Тяжело шевельнуться, меня как будто бросили в холодную воду и заставили там сидеть, ожидая, пока она обернется льдом. И с каждой секундой, пока наши тела еще так близко друг к другу, пока я травлю себя этой недоступной арабикой, вода, окружающая меня, застывает сильнее, начиная хрустеть от мороза, который меня обволакивает.
И я просыпаюсь, сбрасываю себя пока еще хрупкие льдинки, разворачиваюсь в руках мужчины, которые не помогают освободиться, а только сжимают сильнее. Заставляю себя посмотреть в глаза оттенка моего любимого кофе и с трудом открываю губы, чтобы шепнуть:
— Пожалуйста, отпусти.
Пальцы мужчины вжимаются в меня так, что, наверное, останутся и следы, и забыть его будет еще тяжелее.
Я терплю, ловлю последние глотки удовольствия, которое вскоре станет мне доступно.
Жду.
Боюсь, что не успею насытиться, не успею пополнить копилку памяти, чтобы потом перебирать эти ощущения, не успею их обновить…
Фрол молчит.
Пытается говорить со мной взглядом, но мысленно я кричу так громко от его близости и от того, что, несмотря на близость, он так далеко от меня, что я не понимаю его, не слышу, я не вижу, что он хочет сказать.
Потому что все это бесполезно.
И слова, и взгляды, и эти объятия — они не сближают тех, кого выбросило на разные берега.
А моста между нами больше нет — он сожжен, пылает, и уже настолько опасен, что я на него не ступлю.
Слишком свежи воспоминания, как от этих шагов горели не только ступни, не только ладони, которыми я хваталась за тающие перила, а ловила лишь ускользающий, жаркий, обжигающий воздух.
— Ты был прав, — говорю Фролу чуть слышно, — уже не будет как прежде.
Я не знаю, слышит ли он меня, но говорить громче просто нет сил. И только взгляд его, в котором плещется коктейль из непонятных эмоций, позволяет понять — да, слышит.
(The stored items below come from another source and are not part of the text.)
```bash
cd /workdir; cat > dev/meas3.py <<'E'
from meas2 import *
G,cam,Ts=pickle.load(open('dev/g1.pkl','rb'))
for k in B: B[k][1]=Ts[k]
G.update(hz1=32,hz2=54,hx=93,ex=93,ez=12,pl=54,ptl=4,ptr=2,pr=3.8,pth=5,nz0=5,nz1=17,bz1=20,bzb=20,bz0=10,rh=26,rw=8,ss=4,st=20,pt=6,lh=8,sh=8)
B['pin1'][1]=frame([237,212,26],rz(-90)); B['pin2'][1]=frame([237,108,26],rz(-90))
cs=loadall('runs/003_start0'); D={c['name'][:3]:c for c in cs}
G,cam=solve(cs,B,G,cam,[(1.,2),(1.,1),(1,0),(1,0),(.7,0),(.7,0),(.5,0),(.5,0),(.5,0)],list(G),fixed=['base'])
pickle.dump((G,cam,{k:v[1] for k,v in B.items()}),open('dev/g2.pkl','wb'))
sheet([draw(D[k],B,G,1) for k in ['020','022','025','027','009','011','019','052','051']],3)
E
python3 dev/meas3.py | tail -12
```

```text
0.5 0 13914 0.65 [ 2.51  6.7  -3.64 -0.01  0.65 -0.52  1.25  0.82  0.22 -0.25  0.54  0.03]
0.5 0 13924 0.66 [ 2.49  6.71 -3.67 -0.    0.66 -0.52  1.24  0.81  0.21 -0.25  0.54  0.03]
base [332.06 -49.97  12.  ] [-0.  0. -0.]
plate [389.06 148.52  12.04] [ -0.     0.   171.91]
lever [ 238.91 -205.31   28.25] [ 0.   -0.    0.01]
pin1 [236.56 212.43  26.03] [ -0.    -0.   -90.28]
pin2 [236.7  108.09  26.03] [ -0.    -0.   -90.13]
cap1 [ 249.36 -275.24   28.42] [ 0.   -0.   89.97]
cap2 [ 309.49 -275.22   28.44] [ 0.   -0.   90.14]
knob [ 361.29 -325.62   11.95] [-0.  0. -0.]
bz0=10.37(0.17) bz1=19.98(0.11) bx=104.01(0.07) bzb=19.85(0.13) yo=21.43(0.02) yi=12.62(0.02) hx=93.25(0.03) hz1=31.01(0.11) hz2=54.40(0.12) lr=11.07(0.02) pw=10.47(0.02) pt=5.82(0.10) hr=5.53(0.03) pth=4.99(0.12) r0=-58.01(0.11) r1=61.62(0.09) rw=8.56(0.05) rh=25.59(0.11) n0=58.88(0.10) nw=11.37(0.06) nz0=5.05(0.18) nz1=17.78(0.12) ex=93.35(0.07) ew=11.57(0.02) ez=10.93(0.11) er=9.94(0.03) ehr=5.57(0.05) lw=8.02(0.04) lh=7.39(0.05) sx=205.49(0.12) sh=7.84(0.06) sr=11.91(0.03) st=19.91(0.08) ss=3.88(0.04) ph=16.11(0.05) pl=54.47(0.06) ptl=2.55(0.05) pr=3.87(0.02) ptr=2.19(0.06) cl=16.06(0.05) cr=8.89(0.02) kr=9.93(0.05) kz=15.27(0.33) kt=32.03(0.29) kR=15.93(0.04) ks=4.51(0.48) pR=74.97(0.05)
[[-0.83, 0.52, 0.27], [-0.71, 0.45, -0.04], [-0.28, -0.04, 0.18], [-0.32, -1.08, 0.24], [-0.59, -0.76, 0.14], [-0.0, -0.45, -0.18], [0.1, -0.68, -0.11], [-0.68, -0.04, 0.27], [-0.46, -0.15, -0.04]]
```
Каждое слово, каждый мой вздох.
Я вижу, что он делает попытку мне что-то сказать, но мне так больно, что я боюсь — еще секунда, и сорвусь, закричу вслух, заставлю оглохнуть и его, и себя, и ни в чем не повинных людей.
— Я не могу, как прежде… — перебиваю его, и все-таки не выдерживаю, и оглушаю признанием: — Не могу, понимаешь? Я живая! Мне больно! И я слишком люблю тебя, чтобы с кем-то делить!
Я говорю быстро, отрывисто, что скорее напоминает скороговорку, которую наверняка трудно понять. Которую, я сама не понимаю, как произнесла без запинки. Но которую нужно было выплеснуть, выдавить из себя, чтобы стало хоть чуточку легче, потому что это как с тайной. Не отпускает, давит тебя, пока с кем-нибудь не поделишься.
И, видимо, это очень страшная тайна, из тех, которые лучше сразу забыть, потому что мне хватает взгляда и еще одного бессвязного шепота, — после крика на большее не способна, — чтобы руки мужчины отпустили меня и повисли тяжелыми плетьми вдоль его тела.
Я вижу, чувствую боль и темноту, которая смотрит на меня глазами мужчины. И позволяю себе последнюю вольность, делаю последний глоток той арабики, которая меня на себя подсадила.